Major Publishers Sued for Antitrust Violations

Professor Lucina Uddin, with Justice Catalyst and the law firm Lieff Cabraser, has filed an antitrust case against six of the largest for-profit publishers: Elsevier; Wolters Kluwer; Wiley; Sage; Taylor & Francis; and Springer Nature, as well as the International Association of Scientific, Technical and Medical Publishers, commonly known as STM. Interestingly, this is a class action lawsuit from a private plaintiff, not a government action.

The complaint is a broadside against the current state of the scholarly publishing industry. For its antitrust claims, the plaintiffs point to three major areas: uncompensated peer review; the requirement that authors submit exclusively to one journal; and the requirement that, upon article acceptance, authors sign away their rights to publishers that prevent the authors from sharing their research. The plaintiffs point to language found in STM’s International Ethical Principles for Scholarly Publication, which all publishers in the case agree to, in support of their case.

It is important to keep in mind that a complaint does not need to go that far in detailing the legal arguments that go into a case. The plaintiff says the defendant did some things, asserts those actions were unlawful, states the source of the unlawfulness, and asks for some relief. The first of those take up the majority of the brief. Before the court can really get into the lawfulness question, it will have to resolve the issue of this being a class action, and the definition of the class. The publishers will likely assert that individual authors cannot be joined as a group, and need to be treated individually. They might have a point, in that some people may have only interacted with the system as peer reviewers, and some people may have only been submitting authors. 

Allegations

The first allegation is about unpaid peer review labor. This allegation should give the defendants the most pause. Why aren’t peer reviewers compensated financially? Whatever that reason is, is there a better way to deal with that issue rather than not paying them? By many accounts, we are reaching a peer review crisis in terms of finding enough reviewers. The biggest problem the plaintiffs face here is that their allegation is pretty weak in terms of pointing to the actual language in STM documents that say reviewers should not be paid. There is acknowledgement that it is volunteer work, but none of the ethics requirements say not to pay. 

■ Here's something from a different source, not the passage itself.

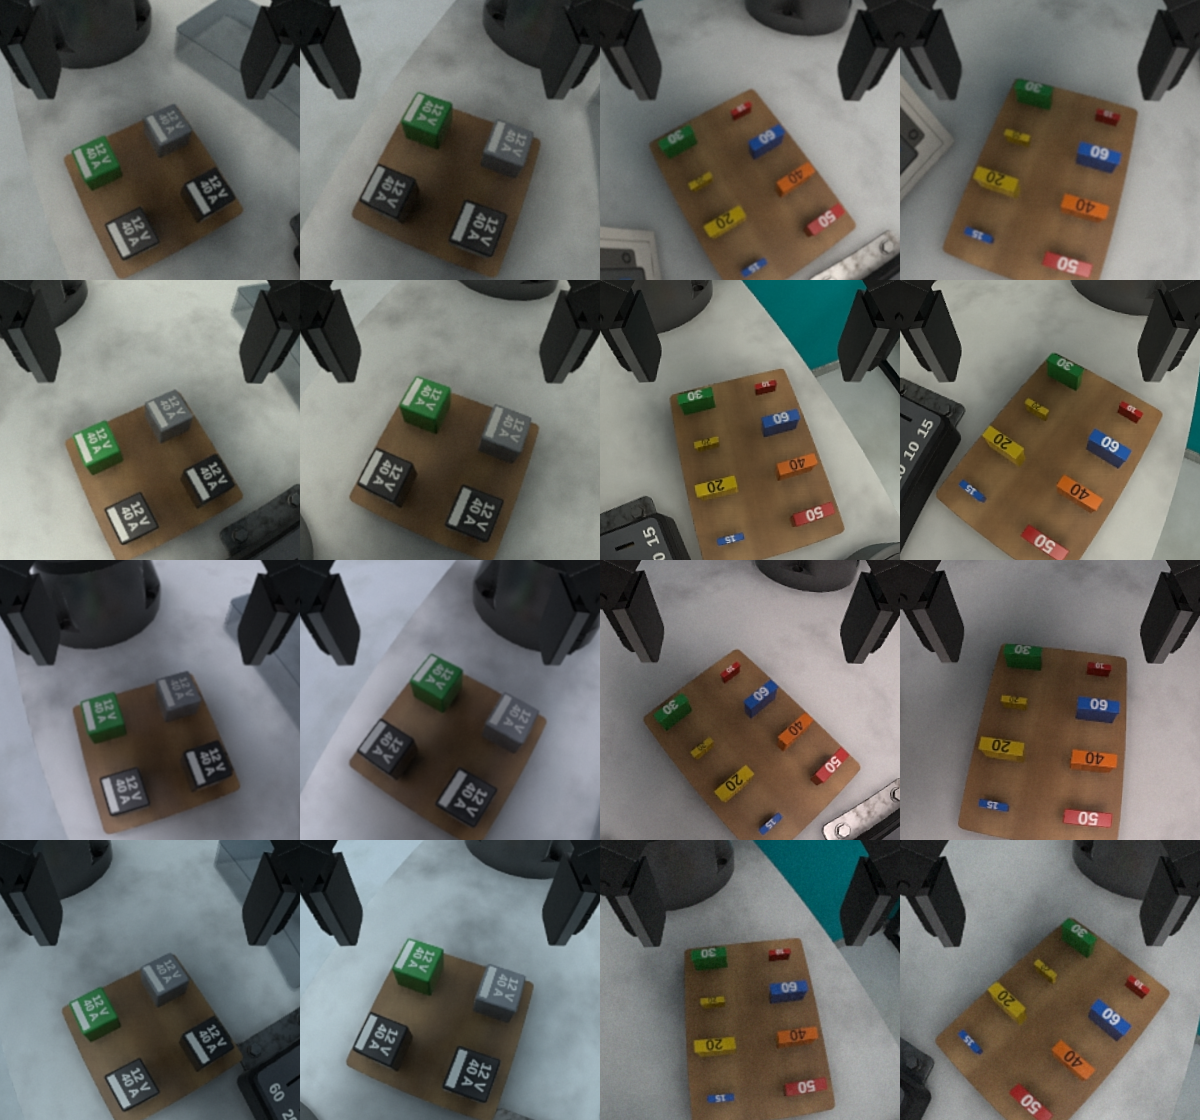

The second is the requirement that authors only submit to one journal at a time. This certainly predates STM, but it is mentioned in the STM ethics. It is an interesting idea to consider what academic publishing would look like where journals compete for articles at the submission stage. Most law publishing is already this way. Allowing multiple submissions has not led to any monetary compensation for authors, but there are ways authors use the system to maximize prestige, which is one of the main benefits authors get from publishing. It is also arguably quite inefficient, with potentially hundreds of journals all spending time to review a submitted manuscript with no pay-off. 

The final claim is against the practice in author agreements that prohibit sharing of the manuscript. I’m not sure that this is completely factually correct, as it seems to mix articles under submission and articles that are published, but the claim will need to be fleshed out in light of policies on things like preprints. The complaint is also against publishers requiring authors to sign publishing agreements where the authors transfer their copyright.

Analysis

Overall, I do not think this lawsuit will “fix” scholarly publishing. It does not effectively address the prestige economy that drives authors to certain behaviors in the first place; nor would the industry become less consolidated. However, even if it turns out that the business of scholarly publishing is not the way it is due to unlawful market collusion, it is good to question why the industry is shaped like it is.

I am not sure how the large Open Access publishers, MDPI and Frontiers, did not get listed as parties in the lawsuit. Given the suit alleges the defendants own a little more than half of all academic journals, they must be more concerned with titles than articles published. In addition, totally OA publishers likely could not be included in the third alleged unlawful practice, as authors are allowed to share their work.

I think the case will eventually be whittled down to the peer review compensation issue, where it will be easiest to define a particular class of people affected. At that point, a settlement that includes changing the language of the ethics guidance of STM, plus a monetary payment to reviewers (where the lawyers received a nice percentage of the total) would probably be in everyone’s best interest.